El doctor De Franco debe perdonarme que use este prestigiado diario para hacerle mi llamada de atención; una fraterna y sincera llamada. No tengo otro medio ya que he tratado de hablar con él por variadas formas, sin resultados positivos. Hasta con su hermano quise hablar, pero… imposible. Con aprecio y respeto, pero profundamente preocupado le prevengo: Si aumenta ese año de estudios, va a meter las de andar… y va a perjudicar a muchas personas con una medida onerosa y antipopular.
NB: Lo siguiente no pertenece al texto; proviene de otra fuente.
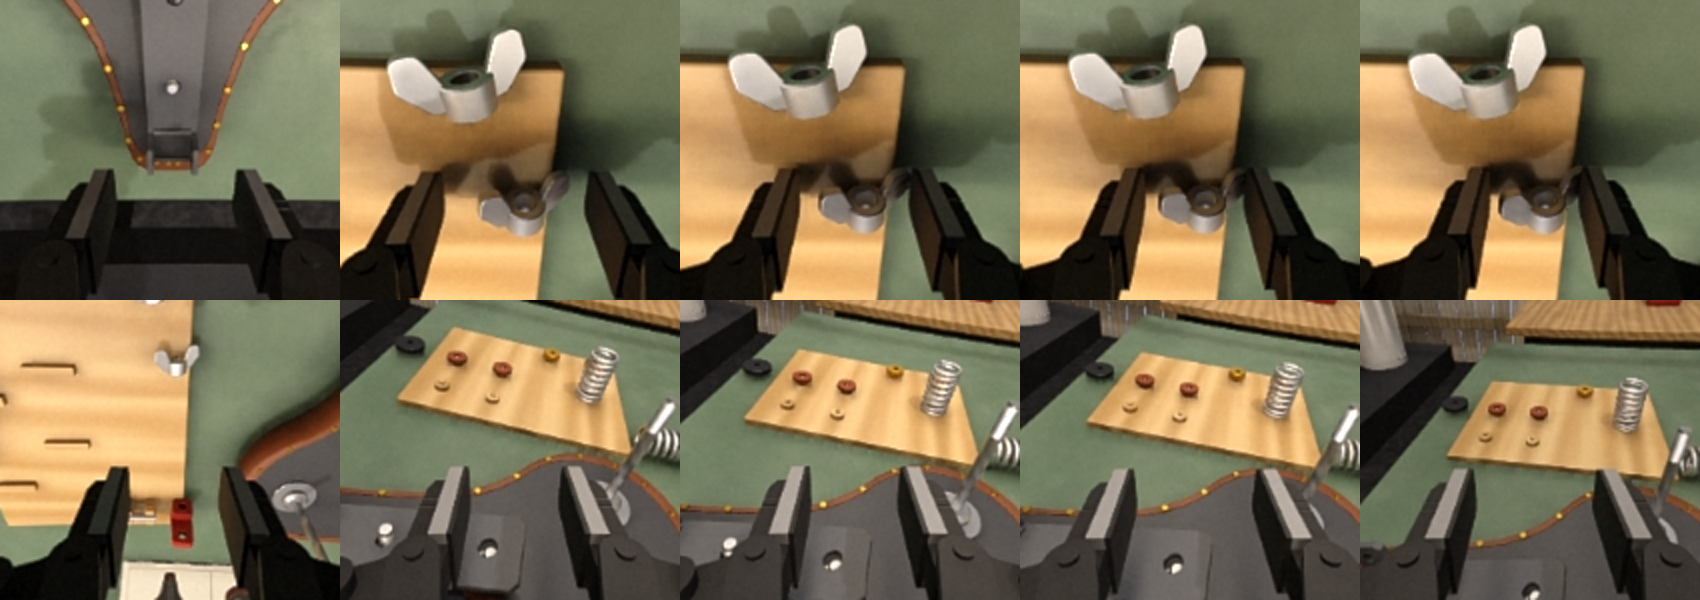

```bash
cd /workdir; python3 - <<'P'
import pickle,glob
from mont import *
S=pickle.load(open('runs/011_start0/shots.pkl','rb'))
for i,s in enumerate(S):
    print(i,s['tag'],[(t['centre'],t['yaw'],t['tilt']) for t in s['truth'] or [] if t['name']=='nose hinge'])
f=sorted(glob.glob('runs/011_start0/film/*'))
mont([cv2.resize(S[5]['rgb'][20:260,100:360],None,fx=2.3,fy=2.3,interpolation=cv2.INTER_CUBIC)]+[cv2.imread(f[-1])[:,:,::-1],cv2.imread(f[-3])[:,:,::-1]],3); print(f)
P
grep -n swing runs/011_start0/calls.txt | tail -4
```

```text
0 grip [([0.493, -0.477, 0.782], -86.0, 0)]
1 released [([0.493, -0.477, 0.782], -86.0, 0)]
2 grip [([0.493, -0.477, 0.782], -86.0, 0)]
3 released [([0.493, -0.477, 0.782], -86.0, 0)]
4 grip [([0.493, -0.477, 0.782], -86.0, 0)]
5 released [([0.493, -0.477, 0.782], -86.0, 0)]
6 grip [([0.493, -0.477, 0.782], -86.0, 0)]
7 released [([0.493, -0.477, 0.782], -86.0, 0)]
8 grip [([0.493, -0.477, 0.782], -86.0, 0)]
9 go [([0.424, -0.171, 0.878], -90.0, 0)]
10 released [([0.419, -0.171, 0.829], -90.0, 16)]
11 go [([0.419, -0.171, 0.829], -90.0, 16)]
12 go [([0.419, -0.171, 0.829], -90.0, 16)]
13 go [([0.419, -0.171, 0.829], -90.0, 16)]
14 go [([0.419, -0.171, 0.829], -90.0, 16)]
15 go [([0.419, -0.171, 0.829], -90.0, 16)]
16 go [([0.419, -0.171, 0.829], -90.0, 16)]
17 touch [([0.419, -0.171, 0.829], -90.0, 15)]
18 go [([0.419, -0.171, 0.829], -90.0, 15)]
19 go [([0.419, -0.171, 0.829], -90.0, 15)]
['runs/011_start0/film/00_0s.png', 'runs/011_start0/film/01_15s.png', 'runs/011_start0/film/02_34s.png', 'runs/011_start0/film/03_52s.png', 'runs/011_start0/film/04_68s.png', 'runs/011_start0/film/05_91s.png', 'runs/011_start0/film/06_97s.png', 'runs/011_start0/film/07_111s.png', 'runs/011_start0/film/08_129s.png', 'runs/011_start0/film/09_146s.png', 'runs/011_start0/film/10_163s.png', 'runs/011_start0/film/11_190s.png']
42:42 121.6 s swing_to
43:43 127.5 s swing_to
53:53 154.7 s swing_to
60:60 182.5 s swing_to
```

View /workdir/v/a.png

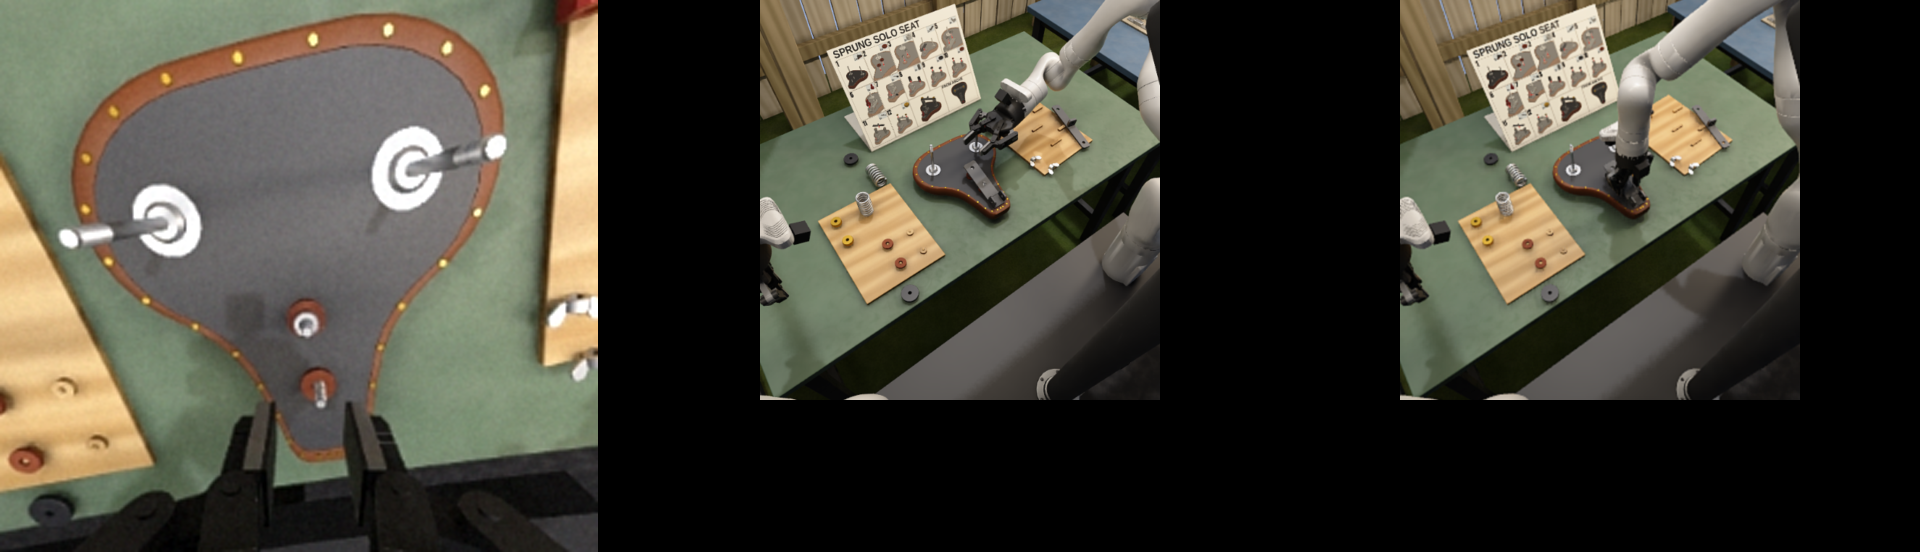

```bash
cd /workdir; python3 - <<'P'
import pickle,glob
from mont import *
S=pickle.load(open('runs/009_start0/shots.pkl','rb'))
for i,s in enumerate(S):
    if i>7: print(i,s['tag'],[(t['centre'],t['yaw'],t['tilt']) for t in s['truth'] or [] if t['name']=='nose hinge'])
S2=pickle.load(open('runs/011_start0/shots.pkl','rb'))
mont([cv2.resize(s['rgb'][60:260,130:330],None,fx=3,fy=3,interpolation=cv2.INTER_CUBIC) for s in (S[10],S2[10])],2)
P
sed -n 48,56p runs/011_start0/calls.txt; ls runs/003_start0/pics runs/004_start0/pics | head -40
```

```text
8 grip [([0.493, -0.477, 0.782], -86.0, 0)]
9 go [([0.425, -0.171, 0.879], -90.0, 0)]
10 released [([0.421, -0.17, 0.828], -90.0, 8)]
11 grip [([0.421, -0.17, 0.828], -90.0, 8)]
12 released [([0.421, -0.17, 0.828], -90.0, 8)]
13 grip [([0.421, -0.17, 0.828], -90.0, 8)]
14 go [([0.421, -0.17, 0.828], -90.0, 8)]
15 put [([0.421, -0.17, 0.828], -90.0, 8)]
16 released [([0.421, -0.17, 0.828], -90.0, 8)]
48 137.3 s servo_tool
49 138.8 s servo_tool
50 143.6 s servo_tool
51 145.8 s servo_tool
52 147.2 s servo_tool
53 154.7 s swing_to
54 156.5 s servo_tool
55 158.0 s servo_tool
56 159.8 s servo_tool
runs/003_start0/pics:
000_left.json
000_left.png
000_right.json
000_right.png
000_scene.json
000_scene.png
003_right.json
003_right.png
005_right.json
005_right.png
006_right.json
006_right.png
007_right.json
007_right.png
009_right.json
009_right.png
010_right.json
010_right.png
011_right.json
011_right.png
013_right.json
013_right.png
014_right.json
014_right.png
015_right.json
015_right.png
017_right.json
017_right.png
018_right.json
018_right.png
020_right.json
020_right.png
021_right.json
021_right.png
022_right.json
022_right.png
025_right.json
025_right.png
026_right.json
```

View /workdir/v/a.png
En otros lares, al contrario, se están buscando nuevas y modernas metodologías para hacer ahorro de tiempo y recursos. Por ejemplo, yo estoy trabajando en formas no escolarizadas para hacer ingresar al sistema educativo a los miles de adultos que, en El Salvador, necesitan elevar su nivel de escolaridad. Y no enviándolos a estudiar cinco años, o seis… En promedio, tres meses por año de estudios. ¿Qué dirán los asesores del Ministro? En otros lados se trabaja con esos grupos con módulos de educación empresarial, en fin… Y nosotros, aquí, pensando en usar más tiempo para lograr lo mismo. La tecnología moderna puede y debe darnos formas nuevas de educación, no necesariamente la escolarizada para que los nicaragüenses aprobemos la primaria y la secundaria en menos tiempo. Sólo en el campo tenemos a casi 800,000 personas con una escolaridad de un tercer grado. Alrededor de usted y cerca de usted se piensa mucho en la educación escolarizada, incluso, sólo se piensa en educación escolarizada. ¿Dónde están las brillantes ideas de la Unesco, que desde 1978 no ha vuelto a generar ideas verdaderamente nuevas?
Aquí mismo en Nicaragua hay organismos privados que han tenido experiencias valiosas y han superado ese desfase entre nuestros niveles educativos sin tener que aumentar los años de estudios. Al contrario, los han disminuido. Hay cientos de ideas y de realidades que indican otras opciones. La peor es aumentar los años de estudios. Como diría el presidente Bolaños: este juego pudiera ser “bola pasada”. Este espacio periodístico es relativamente limitado para hacer otra cosa que prevenirlo.
El autor es pedagogo, profesor de desarrollo rural.